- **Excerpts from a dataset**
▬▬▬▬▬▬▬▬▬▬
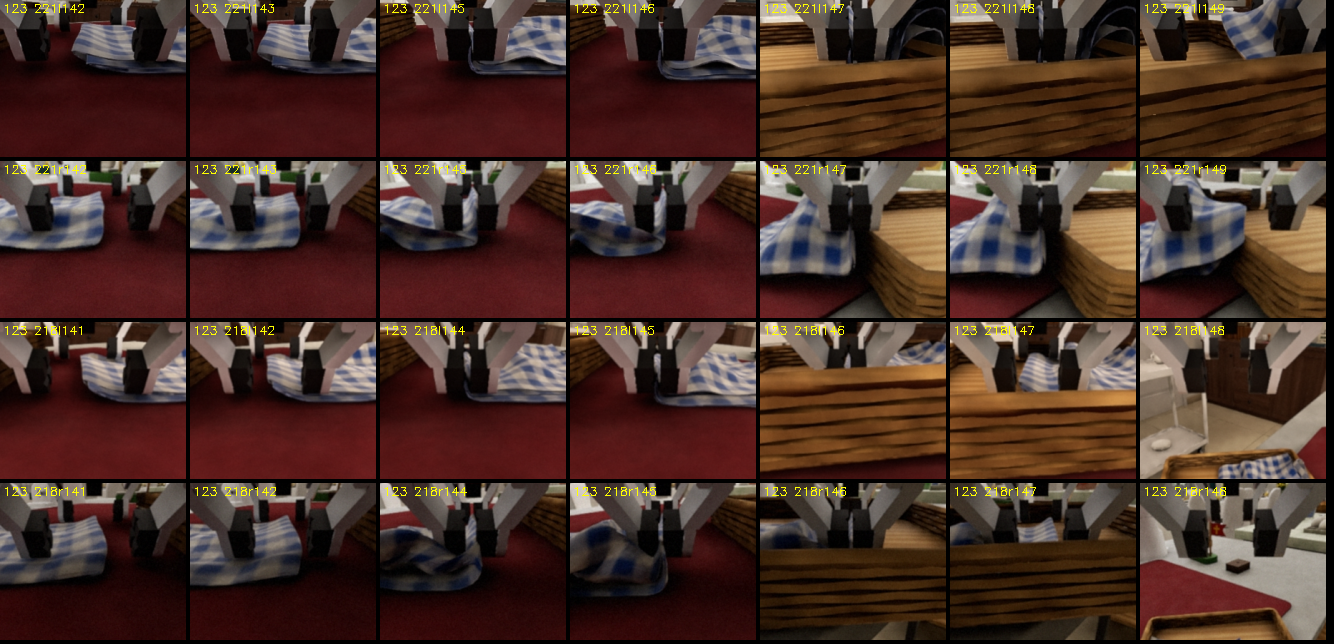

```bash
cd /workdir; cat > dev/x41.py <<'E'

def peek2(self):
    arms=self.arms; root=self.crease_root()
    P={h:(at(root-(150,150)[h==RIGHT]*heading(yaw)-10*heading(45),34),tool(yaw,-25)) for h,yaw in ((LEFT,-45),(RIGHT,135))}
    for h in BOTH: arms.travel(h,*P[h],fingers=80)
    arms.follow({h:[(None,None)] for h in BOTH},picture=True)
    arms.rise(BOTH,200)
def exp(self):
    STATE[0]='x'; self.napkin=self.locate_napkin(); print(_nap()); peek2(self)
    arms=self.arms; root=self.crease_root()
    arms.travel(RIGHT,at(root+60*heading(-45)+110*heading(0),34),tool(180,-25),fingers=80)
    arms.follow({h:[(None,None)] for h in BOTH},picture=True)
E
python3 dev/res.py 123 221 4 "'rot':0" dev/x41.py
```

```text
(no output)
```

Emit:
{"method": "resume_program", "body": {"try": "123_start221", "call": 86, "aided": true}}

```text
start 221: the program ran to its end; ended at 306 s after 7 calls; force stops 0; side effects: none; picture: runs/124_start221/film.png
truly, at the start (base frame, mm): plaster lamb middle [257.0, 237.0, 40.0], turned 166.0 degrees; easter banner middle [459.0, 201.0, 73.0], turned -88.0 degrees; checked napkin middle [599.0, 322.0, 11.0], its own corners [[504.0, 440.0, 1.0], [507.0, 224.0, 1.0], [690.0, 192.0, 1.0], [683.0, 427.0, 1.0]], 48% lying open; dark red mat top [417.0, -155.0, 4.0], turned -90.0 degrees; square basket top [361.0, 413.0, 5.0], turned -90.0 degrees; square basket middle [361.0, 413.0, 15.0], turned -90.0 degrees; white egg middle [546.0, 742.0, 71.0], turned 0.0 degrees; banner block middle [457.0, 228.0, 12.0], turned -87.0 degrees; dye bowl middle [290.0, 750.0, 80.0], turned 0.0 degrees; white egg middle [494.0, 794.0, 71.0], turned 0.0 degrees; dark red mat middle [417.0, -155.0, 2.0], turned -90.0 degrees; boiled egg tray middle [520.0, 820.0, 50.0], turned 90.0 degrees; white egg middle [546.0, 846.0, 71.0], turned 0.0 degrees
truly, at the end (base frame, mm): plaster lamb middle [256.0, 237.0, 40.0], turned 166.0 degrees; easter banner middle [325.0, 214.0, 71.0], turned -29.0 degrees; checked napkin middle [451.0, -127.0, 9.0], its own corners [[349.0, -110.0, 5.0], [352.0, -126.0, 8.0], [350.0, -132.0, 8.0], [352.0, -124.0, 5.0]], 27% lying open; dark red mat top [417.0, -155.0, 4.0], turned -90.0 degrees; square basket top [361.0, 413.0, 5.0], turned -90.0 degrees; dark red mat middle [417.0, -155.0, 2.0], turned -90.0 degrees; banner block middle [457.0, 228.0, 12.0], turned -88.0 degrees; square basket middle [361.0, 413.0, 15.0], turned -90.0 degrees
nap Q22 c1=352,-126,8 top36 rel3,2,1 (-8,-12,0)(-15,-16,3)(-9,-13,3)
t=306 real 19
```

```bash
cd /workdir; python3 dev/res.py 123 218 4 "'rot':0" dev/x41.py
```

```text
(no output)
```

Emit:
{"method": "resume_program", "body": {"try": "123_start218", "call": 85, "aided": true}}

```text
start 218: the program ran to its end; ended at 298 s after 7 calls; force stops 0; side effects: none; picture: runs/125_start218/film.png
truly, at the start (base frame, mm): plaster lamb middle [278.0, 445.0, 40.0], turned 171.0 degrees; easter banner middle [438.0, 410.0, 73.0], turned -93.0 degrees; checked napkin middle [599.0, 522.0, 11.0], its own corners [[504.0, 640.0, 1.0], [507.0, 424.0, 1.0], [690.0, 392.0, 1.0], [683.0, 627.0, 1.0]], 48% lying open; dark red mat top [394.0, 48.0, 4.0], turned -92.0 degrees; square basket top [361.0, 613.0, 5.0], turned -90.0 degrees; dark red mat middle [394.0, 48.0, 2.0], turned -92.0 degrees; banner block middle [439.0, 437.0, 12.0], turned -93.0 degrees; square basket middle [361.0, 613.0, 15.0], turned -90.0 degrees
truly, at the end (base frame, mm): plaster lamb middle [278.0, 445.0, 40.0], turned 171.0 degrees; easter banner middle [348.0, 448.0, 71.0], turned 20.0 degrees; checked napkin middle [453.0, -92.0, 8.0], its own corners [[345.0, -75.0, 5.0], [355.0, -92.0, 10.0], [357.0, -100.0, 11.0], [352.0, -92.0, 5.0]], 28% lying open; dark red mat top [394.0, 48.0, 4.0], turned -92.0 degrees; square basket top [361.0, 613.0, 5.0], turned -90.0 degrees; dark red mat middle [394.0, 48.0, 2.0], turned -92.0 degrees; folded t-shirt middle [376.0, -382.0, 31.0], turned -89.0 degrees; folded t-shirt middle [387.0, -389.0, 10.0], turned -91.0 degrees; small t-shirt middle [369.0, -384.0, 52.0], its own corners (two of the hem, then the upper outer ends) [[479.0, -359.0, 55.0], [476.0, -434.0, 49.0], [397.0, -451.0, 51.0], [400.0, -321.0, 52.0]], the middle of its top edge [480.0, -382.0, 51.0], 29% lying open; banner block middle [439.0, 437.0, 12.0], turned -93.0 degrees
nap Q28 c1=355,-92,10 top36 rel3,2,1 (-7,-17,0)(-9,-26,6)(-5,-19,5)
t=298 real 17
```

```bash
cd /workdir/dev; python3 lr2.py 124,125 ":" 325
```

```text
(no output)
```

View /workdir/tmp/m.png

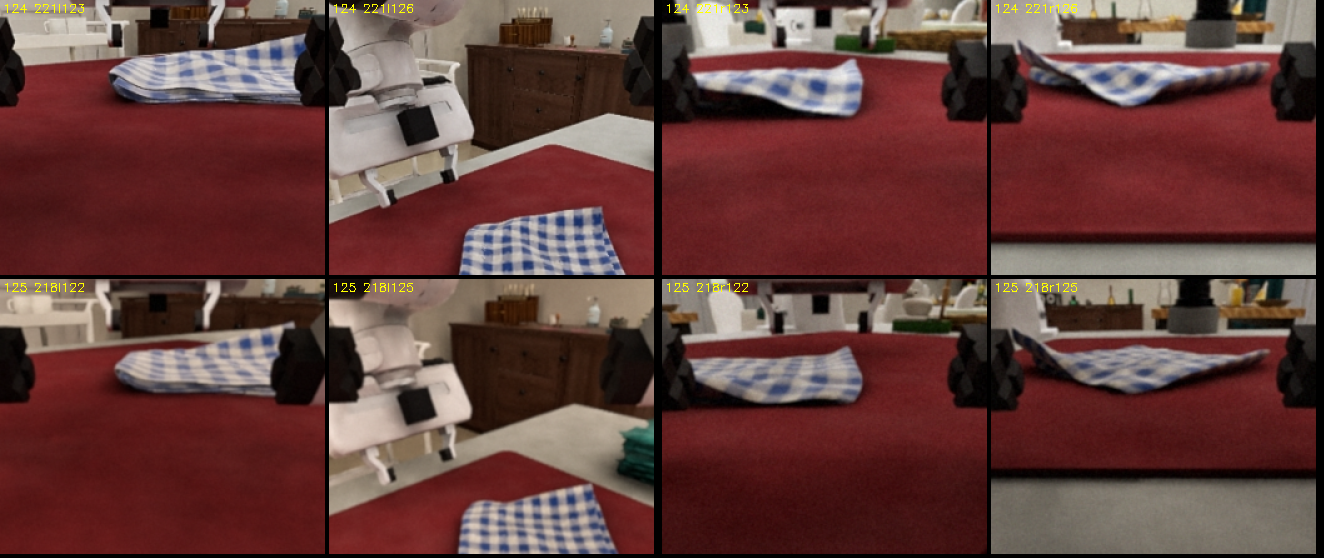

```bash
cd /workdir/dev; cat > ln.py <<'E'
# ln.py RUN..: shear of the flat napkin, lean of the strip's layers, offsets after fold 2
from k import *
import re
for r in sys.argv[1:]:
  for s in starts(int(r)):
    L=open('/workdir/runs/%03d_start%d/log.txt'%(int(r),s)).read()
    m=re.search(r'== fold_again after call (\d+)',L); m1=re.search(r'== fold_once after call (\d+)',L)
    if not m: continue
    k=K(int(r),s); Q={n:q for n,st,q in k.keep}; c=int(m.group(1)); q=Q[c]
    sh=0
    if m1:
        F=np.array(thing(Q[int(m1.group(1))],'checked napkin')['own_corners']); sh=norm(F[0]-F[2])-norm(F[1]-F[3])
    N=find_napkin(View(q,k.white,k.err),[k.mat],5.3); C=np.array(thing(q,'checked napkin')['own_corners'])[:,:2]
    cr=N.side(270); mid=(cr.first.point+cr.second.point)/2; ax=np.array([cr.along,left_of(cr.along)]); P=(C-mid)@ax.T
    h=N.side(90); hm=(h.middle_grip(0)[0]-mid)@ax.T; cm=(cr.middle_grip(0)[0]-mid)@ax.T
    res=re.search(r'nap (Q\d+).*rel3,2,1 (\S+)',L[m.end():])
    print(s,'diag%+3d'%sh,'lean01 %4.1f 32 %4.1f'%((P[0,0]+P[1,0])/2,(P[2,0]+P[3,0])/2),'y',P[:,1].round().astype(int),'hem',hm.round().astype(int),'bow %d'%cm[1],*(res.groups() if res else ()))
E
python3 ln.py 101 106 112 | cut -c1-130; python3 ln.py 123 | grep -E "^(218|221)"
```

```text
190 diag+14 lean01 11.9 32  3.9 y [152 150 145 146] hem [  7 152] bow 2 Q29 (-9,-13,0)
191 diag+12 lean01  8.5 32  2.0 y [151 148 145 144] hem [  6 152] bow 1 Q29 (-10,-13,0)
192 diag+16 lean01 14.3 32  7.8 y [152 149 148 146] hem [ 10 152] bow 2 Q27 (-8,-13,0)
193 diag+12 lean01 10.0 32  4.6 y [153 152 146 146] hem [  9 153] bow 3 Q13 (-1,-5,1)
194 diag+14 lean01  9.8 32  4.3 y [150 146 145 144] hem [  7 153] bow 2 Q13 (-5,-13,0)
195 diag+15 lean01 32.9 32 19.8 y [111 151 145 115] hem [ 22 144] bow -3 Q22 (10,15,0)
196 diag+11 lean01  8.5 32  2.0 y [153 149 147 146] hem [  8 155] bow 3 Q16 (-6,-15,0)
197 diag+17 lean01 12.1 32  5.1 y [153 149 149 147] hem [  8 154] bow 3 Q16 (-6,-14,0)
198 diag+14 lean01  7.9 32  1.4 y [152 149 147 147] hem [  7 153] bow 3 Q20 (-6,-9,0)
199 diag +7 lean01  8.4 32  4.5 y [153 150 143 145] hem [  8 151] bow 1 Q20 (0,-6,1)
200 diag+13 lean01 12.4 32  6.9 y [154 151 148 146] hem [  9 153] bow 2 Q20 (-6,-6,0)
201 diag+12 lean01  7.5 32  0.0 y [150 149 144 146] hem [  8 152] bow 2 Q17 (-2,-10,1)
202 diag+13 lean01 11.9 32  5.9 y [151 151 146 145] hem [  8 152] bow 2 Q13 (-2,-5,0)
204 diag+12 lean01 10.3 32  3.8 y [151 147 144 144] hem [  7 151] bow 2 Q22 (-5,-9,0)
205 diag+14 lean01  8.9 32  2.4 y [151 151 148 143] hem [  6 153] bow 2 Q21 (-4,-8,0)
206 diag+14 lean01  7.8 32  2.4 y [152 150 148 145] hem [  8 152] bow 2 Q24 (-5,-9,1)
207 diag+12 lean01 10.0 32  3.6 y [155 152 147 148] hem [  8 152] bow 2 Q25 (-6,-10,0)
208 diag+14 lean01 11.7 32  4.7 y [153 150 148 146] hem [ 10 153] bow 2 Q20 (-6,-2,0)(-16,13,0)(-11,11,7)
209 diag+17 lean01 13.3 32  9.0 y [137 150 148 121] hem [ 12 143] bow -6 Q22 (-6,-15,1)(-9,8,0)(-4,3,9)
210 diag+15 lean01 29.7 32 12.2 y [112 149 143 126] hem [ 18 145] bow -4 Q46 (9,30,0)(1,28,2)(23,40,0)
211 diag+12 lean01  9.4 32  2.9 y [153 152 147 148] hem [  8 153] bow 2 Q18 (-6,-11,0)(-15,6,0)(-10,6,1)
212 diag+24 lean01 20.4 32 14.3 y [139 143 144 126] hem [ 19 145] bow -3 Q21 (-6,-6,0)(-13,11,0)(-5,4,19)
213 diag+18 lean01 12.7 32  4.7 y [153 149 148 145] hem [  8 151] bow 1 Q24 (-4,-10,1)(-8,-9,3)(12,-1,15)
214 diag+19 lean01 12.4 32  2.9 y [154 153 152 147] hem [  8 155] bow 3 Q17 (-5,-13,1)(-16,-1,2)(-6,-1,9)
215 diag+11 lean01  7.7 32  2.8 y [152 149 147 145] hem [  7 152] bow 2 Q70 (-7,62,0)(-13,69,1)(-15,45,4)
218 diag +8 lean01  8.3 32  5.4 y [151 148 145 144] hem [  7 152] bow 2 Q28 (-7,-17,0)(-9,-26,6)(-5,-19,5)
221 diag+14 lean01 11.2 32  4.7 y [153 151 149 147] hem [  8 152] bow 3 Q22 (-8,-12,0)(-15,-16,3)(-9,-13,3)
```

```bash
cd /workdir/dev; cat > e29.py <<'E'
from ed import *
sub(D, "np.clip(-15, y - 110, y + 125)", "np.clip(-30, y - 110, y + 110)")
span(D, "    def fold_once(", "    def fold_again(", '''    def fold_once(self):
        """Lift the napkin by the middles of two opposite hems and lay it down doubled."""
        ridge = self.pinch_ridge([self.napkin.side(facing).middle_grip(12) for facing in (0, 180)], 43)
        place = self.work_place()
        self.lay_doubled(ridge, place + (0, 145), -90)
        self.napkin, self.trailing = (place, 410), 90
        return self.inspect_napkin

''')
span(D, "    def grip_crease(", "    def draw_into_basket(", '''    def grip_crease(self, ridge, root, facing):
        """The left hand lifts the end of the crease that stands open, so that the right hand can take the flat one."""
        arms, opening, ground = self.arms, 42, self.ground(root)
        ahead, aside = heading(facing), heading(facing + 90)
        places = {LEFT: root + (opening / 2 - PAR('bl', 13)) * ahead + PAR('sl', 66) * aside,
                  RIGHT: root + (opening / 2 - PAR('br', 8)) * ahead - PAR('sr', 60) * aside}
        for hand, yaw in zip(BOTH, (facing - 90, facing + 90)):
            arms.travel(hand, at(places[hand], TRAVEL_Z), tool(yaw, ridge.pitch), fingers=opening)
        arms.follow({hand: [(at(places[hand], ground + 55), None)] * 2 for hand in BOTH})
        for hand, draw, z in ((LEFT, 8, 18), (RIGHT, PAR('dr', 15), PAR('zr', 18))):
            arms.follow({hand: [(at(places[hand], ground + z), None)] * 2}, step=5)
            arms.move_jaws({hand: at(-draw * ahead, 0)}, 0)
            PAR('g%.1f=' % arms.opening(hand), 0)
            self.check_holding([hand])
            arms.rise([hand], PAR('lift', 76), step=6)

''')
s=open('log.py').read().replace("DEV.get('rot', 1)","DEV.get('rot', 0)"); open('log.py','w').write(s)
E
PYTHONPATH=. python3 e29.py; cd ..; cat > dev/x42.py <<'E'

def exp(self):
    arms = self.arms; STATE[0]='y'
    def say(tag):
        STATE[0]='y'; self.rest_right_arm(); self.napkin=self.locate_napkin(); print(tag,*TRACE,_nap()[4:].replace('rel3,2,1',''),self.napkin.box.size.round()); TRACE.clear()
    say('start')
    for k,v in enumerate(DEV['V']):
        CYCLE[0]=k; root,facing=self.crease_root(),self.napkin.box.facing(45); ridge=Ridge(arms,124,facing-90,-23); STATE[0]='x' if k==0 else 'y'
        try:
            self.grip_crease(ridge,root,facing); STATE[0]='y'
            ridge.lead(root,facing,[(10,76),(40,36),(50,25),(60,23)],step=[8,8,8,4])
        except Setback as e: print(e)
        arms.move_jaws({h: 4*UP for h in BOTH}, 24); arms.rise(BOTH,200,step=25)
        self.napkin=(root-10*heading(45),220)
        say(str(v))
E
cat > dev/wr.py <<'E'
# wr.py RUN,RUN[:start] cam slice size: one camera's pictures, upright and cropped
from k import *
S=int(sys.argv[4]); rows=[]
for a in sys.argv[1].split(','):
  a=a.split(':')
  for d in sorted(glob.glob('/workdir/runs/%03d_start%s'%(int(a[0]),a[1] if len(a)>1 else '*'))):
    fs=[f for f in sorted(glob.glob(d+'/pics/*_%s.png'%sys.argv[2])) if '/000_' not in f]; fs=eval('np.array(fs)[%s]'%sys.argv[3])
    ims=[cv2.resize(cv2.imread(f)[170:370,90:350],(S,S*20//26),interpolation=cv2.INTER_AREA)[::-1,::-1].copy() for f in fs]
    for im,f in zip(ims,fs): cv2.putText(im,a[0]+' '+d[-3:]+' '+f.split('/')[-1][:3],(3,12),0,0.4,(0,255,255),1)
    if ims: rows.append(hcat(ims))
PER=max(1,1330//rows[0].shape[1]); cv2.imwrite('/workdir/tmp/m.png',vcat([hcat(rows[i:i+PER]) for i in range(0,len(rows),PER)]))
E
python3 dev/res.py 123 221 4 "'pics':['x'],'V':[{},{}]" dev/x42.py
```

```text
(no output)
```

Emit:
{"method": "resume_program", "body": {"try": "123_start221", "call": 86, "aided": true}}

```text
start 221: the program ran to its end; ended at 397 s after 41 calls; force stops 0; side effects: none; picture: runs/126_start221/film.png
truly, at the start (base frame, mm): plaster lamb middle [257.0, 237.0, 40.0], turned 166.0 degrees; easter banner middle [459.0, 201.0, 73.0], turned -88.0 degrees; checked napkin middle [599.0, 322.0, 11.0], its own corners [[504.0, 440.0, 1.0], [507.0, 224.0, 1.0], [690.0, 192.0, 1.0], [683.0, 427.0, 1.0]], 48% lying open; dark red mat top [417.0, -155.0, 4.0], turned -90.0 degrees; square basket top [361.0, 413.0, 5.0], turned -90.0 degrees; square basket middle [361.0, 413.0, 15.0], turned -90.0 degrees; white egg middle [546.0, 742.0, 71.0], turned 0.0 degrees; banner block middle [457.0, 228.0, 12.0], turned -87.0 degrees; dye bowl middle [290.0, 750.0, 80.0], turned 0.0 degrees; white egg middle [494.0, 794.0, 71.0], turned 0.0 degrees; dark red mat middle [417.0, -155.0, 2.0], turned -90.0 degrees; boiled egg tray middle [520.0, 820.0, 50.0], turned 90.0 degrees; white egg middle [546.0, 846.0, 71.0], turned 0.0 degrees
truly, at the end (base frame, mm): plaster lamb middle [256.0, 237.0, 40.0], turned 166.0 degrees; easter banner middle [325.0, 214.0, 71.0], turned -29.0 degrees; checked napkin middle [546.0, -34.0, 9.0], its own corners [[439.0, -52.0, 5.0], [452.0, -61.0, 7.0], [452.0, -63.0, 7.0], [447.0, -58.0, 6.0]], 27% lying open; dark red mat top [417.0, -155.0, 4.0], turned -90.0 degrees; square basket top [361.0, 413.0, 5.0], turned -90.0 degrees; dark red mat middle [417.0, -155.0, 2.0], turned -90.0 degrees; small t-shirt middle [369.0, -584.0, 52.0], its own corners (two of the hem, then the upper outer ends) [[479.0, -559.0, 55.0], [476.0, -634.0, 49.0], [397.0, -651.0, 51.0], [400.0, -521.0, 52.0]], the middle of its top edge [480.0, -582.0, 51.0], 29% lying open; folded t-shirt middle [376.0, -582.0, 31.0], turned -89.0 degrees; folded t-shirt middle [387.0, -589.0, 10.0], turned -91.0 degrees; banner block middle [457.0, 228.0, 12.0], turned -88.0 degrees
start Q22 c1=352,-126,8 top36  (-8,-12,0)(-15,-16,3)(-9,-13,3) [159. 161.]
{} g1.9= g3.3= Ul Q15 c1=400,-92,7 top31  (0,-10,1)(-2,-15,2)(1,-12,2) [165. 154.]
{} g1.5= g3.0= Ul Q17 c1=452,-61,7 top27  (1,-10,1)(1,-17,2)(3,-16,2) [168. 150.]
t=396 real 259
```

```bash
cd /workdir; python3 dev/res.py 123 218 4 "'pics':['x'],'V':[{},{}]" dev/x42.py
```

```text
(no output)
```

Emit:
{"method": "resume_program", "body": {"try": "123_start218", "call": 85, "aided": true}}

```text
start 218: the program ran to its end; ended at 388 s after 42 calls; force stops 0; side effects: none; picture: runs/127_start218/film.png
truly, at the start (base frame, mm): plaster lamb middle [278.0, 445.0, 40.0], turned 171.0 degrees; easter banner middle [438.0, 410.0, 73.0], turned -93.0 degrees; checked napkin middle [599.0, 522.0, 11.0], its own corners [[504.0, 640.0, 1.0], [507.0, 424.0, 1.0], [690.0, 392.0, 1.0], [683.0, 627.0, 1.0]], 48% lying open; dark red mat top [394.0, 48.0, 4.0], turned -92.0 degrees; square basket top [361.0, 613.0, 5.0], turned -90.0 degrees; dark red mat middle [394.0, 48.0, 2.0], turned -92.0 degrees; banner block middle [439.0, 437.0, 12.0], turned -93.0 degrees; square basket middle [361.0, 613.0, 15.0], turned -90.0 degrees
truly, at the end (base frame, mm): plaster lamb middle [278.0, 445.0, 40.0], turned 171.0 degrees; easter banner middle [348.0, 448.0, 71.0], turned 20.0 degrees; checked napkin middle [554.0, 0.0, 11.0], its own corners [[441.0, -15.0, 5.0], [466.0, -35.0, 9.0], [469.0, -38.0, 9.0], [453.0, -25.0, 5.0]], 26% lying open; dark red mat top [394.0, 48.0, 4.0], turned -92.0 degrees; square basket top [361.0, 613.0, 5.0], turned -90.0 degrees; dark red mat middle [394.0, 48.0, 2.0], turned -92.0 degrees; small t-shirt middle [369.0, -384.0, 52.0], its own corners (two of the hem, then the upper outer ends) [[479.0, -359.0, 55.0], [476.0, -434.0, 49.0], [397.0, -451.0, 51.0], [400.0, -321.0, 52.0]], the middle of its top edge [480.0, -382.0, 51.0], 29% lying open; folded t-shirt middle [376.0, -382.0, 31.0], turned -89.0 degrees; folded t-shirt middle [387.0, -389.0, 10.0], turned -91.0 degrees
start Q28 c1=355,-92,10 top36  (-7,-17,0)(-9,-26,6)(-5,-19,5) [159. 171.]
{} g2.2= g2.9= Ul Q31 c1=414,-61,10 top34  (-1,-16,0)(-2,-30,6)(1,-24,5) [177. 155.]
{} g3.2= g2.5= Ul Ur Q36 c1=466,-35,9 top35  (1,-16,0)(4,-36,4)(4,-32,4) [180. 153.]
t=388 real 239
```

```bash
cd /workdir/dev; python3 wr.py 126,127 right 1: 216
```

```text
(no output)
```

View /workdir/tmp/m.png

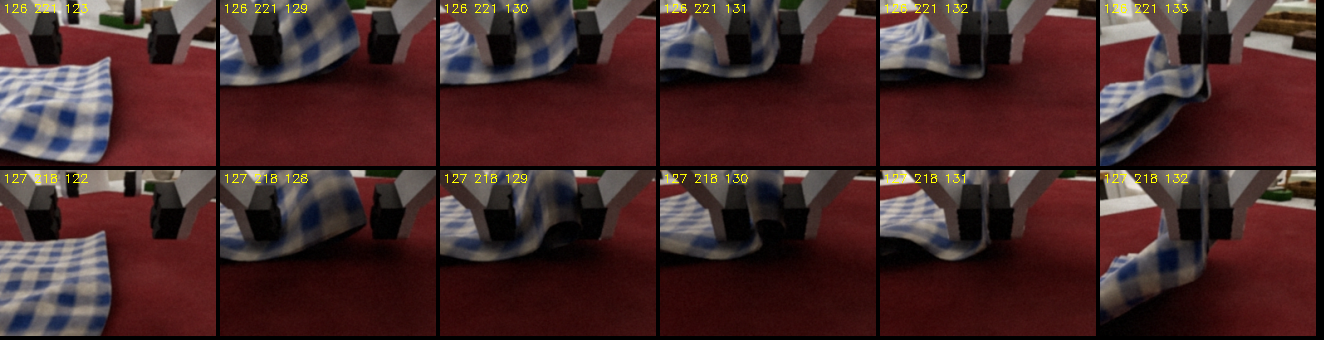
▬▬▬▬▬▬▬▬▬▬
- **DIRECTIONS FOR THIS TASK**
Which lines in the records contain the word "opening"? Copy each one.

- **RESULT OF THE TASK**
        arms, opening, ground = self.arms, 42, self.ground(root)
        places = {LEFT: root + (opening / 2 - PAR('bl', 13)) * ahead + PAR('sl', 66) * aside,
                  RIGHT: root + (opening / 2 - PAR('br', 8)) * ahead - PAR('sr', 60) * aside}
            arms.travel(hand, at(places[hand], TRAVEL_Z), tool(yaw, ridge.pitch), fingers=opening)
            PAR('g%.1f=' % arms.opening(hand), 0)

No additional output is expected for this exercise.